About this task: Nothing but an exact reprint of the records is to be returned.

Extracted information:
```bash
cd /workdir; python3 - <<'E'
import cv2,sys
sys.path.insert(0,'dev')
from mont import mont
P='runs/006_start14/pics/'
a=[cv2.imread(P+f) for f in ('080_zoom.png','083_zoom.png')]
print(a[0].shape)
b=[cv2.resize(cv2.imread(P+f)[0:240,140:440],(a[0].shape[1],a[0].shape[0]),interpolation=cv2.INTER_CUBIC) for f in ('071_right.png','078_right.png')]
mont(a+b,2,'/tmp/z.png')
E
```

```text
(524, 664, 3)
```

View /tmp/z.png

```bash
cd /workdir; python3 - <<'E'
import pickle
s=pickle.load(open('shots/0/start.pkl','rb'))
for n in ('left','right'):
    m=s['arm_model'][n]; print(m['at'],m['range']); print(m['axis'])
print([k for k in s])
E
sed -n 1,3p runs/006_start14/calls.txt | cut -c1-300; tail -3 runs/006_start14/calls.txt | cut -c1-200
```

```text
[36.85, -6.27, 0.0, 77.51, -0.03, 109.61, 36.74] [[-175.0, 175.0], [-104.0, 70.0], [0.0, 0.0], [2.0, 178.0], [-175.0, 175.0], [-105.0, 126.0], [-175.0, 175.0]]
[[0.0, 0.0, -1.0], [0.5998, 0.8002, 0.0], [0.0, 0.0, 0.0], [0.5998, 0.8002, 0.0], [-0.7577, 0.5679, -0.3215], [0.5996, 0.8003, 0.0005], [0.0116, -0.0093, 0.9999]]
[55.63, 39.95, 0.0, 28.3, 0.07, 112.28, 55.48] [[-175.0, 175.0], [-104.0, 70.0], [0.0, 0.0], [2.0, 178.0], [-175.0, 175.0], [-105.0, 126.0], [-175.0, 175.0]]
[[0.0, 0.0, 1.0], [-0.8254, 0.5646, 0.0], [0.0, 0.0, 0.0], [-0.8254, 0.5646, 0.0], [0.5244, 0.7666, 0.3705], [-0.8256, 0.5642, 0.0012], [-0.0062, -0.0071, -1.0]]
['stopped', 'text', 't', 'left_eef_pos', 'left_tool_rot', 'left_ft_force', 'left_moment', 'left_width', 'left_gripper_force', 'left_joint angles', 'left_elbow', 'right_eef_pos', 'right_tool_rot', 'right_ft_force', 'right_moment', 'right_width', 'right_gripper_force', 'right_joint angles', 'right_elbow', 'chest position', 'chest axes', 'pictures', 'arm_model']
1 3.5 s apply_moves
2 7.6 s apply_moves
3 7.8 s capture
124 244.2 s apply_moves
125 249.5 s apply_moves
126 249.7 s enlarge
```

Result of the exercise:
```bash
cd /workdir; python3 - <<'E'
import cv2,sys
sys.path.insert(0,'dev')
from mont import mont
P='runs/006_start14/pics/'
a=[cv2.imread(P+f) for f in ('080_zoom.png','083_zoom.png')]
print(a[0].shape)
b=[cv2.resize(cv2.imread(P+f)[0:240,140:440],(a[0].shape[1],a[0].shape[0]),interpolation=cv2.INTER_CUBIC) for f in ('071_right.png','078_right.png')]
mont(a+b,2,'/tmp/z.png')
E
```

```text
(524, 664, 3)
```

View /tmp/z.png

```bash
cd /workdir; python3 - <<'E'
import pickle
s=pickle.load(open('shots/0/start.pkl','rb'))
for n in ('left','right'):
    m=s['arm_model'][n]; print(m['at'],m['range']); print(m['axis'])
print([k for k in s])
E
sed -n 1,3p runs/006_start14/calls.txt | cut -c1-300; tail -3 runs/006_start14/calls.txt | cut -c1-200
```

```text
[36.85, -6.27, 0.0, 77.51, -0.03, 109.61, 36.74] [[-175.0, 175.0], [-104.0, 70.0], [0.0, 0.0], [2.0, 178.0], [-175.0, 175.0], [-105.0, 126.0], [-175.0, 175.0]]
[[0.0, 0.0, -1.0], [0.5998, 0.8002, 0.0], [0.0, 0.0, 0.0], [0.5998, 0.8002, 0.0], [-0.7577, 0.5679, -0.3215], [0.5996, 0.8003, 0.0005], [0.0116, -0.0093, 0.9999]]
[55.63, 39.95, 0.0, 28.3, 0.07, 112.28, 55.48] [[-175.0, 175.0], [-104.0, 70.0], [0.0, 0.0], [2.0, 178.0], [-175.0, 175.0], [-105.0, 126.0], [-175.0, 175.0]]
[[0.0, 0.0, 1.0], [-0.8254, 0.5646, 0.0], [0.0, 0.0, 0.0], [-0.8254, 0.5646, 0.0], [0.5244, 0.7666, 0.3705], [-0.8256, 0.5642, 0.0012], [-0.0062, -0.0071, -1.0]]
['stopped', 'text', 't', 'left_eef_pos', 'left_tool_rot', 'left_ft_force', 'left_moment', 'left_width', 'left_gripper_force', 'left_joint angles', 'left_elbow', 'right_eef_pos', 'right_tool_rot', 'right_ft_force', 'right_moment', 'right_width', 'right_gripper_force', 'right_joint angles', 'right_elbow', 'chest position', 'chest axes', 'pictures', 'arm_model']
1 3.5 s apply_moves
2 7.6 s apply_moves
3 7.8 s capture
124 244.2 s apply_moves
125 249.5 s apply_moves
126 249.7 s enlarge
```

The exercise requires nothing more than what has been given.